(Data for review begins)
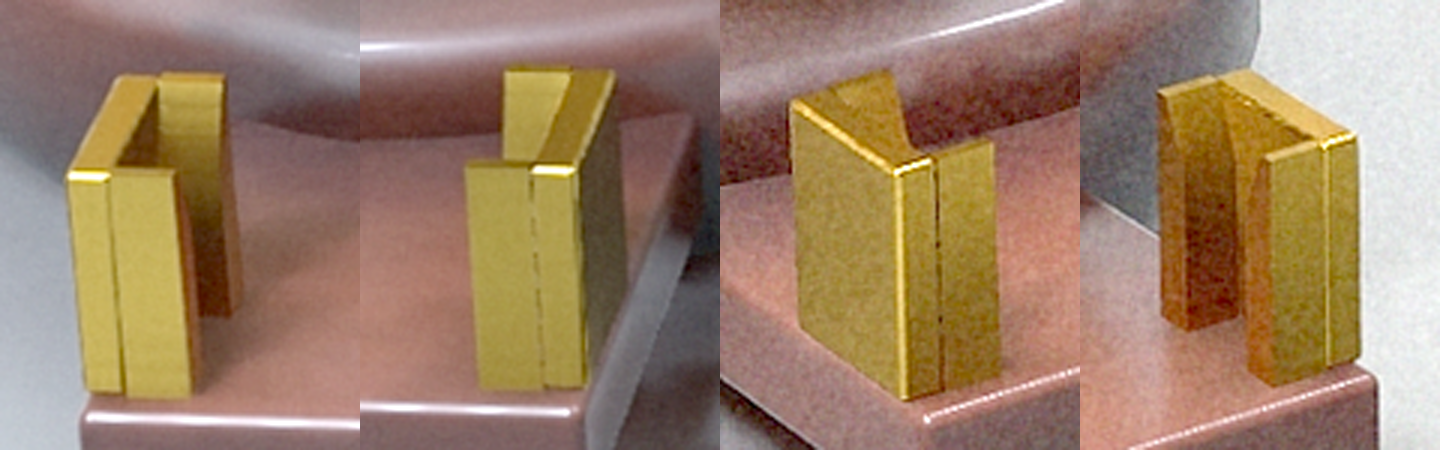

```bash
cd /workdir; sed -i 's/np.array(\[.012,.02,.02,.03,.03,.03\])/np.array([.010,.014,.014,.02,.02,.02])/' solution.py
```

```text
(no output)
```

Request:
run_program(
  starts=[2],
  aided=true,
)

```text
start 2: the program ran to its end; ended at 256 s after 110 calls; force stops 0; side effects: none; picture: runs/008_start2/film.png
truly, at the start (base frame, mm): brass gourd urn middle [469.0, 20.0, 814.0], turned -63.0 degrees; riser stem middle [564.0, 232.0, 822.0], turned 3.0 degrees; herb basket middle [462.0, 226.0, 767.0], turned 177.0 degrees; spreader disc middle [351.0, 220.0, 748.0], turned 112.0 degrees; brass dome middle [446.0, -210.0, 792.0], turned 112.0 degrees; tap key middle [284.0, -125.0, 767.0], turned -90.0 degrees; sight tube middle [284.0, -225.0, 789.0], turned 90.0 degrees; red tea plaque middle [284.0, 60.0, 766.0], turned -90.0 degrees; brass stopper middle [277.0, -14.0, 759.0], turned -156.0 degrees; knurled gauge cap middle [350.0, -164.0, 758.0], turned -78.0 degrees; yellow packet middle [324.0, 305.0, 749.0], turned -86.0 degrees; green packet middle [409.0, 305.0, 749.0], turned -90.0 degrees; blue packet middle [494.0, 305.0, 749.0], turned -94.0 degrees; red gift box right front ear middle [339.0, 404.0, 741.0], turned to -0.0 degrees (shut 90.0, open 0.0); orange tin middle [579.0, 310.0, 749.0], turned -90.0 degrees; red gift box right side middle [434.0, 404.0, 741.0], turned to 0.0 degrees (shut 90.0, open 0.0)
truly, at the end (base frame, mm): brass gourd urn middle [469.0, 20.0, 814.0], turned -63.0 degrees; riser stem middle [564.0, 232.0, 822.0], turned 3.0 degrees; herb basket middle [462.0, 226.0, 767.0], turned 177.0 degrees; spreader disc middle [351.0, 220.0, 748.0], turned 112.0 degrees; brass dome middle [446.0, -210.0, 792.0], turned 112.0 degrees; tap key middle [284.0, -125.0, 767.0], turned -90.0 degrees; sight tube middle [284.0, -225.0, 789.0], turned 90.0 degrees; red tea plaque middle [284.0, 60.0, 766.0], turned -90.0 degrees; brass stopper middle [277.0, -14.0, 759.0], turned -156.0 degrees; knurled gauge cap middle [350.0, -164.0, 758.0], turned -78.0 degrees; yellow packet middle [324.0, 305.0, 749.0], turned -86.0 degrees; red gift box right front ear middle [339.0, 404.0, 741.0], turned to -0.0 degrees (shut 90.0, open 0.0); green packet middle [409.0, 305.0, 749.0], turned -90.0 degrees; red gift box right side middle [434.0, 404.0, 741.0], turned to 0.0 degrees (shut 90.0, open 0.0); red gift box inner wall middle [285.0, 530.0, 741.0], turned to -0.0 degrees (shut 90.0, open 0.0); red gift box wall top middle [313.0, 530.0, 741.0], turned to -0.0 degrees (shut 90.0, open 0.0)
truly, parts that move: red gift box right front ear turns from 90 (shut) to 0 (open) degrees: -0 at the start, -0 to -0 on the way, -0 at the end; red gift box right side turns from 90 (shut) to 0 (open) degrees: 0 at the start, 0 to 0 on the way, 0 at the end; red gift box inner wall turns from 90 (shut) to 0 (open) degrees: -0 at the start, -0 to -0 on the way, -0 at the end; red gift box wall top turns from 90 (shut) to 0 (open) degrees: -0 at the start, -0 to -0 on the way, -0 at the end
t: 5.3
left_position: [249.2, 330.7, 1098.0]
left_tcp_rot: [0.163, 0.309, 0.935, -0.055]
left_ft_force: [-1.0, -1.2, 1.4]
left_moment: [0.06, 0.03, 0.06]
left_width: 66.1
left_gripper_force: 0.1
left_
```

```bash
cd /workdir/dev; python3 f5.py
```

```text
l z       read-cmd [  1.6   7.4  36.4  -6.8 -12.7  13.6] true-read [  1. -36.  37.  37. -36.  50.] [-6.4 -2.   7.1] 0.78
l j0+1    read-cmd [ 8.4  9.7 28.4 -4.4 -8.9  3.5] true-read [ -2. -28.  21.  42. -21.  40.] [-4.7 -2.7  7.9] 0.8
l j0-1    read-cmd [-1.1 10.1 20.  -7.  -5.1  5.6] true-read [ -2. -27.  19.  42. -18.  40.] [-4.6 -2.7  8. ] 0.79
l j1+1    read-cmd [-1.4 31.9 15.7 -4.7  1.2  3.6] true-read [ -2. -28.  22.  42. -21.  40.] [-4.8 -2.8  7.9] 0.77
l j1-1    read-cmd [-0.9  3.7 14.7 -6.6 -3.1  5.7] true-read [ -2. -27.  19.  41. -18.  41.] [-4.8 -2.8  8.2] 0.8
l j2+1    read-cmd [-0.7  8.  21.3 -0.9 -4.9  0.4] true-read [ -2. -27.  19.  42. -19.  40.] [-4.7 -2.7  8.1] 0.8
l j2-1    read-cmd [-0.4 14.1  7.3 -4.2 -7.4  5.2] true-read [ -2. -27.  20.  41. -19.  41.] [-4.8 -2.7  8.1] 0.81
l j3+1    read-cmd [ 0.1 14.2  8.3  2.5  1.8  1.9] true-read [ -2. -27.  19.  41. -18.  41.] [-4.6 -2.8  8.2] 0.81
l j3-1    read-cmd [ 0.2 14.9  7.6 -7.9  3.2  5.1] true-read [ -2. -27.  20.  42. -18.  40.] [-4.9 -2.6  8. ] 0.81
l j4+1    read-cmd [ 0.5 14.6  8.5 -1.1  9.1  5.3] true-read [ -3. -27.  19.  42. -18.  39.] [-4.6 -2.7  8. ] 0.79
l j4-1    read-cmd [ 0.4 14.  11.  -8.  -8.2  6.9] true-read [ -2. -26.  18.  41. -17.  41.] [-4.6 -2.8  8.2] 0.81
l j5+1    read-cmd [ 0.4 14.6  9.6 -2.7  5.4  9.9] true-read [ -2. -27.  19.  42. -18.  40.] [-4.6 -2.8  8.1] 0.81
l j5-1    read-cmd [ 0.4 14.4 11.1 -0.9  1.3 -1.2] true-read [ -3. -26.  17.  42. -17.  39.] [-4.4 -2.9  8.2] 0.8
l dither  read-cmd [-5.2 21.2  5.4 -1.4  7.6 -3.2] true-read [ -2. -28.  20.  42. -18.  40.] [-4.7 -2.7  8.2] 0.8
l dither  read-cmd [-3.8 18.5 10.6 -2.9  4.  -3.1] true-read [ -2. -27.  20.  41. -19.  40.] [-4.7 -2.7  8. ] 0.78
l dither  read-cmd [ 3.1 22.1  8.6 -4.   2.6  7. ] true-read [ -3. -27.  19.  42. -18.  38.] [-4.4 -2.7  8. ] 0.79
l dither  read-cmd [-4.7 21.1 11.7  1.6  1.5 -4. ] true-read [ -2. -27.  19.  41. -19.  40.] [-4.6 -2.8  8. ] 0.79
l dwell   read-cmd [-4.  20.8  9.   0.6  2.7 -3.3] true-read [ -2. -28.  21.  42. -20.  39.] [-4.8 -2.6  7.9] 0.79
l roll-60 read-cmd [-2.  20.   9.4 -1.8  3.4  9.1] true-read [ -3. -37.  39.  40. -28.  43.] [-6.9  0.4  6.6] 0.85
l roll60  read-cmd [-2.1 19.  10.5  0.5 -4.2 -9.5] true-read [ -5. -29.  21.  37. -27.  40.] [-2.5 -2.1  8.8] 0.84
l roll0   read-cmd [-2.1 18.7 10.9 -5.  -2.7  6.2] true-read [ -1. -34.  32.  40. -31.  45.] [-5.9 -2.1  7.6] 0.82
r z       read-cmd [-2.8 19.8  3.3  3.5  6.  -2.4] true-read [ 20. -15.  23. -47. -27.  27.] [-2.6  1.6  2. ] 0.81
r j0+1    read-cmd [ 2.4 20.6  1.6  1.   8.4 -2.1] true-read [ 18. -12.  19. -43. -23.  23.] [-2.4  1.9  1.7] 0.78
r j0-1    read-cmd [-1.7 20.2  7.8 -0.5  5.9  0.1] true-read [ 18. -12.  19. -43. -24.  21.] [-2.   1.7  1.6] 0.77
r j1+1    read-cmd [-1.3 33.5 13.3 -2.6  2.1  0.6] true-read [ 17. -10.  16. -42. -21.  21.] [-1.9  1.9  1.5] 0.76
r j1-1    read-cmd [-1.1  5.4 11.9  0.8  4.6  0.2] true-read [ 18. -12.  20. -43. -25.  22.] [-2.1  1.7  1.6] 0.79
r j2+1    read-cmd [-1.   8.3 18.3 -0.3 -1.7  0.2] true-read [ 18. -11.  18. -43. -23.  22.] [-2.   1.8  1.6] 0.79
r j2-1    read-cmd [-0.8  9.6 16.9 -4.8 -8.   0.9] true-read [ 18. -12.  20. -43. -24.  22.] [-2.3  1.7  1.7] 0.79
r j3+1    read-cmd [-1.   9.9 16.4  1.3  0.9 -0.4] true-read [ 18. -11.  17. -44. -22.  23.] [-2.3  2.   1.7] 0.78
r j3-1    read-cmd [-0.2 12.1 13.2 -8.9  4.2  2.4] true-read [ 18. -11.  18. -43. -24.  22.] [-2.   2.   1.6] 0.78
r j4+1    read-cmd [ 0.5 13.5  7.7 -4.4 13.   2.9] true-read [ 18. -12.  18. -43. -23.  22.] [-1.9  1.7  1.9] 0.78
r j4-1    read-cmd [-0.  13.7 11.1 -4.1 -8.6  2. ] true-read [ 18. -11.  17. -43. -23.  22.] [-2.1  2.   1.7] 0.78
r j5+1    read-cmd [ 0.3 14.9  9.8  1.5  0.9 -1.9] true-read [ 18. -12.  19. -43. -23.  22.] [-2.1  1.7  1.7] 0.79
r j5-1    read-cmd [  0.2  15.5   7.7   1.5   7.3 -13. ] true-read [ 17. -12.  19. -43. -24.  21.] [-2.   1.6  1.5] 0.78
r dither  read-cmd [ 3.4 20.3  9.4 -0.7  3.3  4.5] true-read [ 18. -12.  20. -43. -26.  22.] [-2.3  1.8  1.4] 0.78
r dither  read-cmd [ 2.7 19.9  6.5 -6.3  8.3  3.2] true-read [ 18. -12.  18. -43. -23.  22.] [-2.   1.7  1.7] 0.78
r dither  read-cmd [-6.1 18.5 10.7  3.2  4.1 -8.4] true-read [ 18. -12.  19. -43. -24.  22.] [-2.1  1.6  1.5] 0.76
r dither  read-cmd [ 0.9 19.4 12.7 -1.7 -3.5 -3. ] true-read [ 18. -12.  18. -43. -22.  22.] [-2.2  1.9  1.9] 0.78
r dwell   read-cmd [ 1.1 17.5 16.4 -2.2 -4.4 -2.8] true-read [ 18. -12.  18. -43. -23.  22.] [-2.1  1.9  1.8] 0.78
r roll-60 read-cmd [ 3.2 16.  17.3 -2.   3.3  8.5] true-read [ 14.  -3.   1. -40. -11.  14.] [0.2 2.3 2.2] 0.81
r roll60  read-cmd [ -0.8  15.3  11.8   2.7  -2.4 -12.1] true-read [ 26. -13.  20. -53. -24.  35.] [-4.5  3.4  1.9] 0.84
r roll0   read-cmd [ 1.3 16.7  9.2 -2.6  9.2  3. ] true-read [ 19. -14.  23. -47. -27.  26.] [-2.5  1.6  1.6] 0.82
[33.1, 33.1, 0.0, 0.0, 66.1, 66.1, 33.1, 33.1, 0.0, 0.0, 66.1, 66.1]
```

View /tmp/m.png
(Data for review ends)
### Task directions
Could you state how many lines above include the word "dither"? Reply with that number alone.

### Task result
8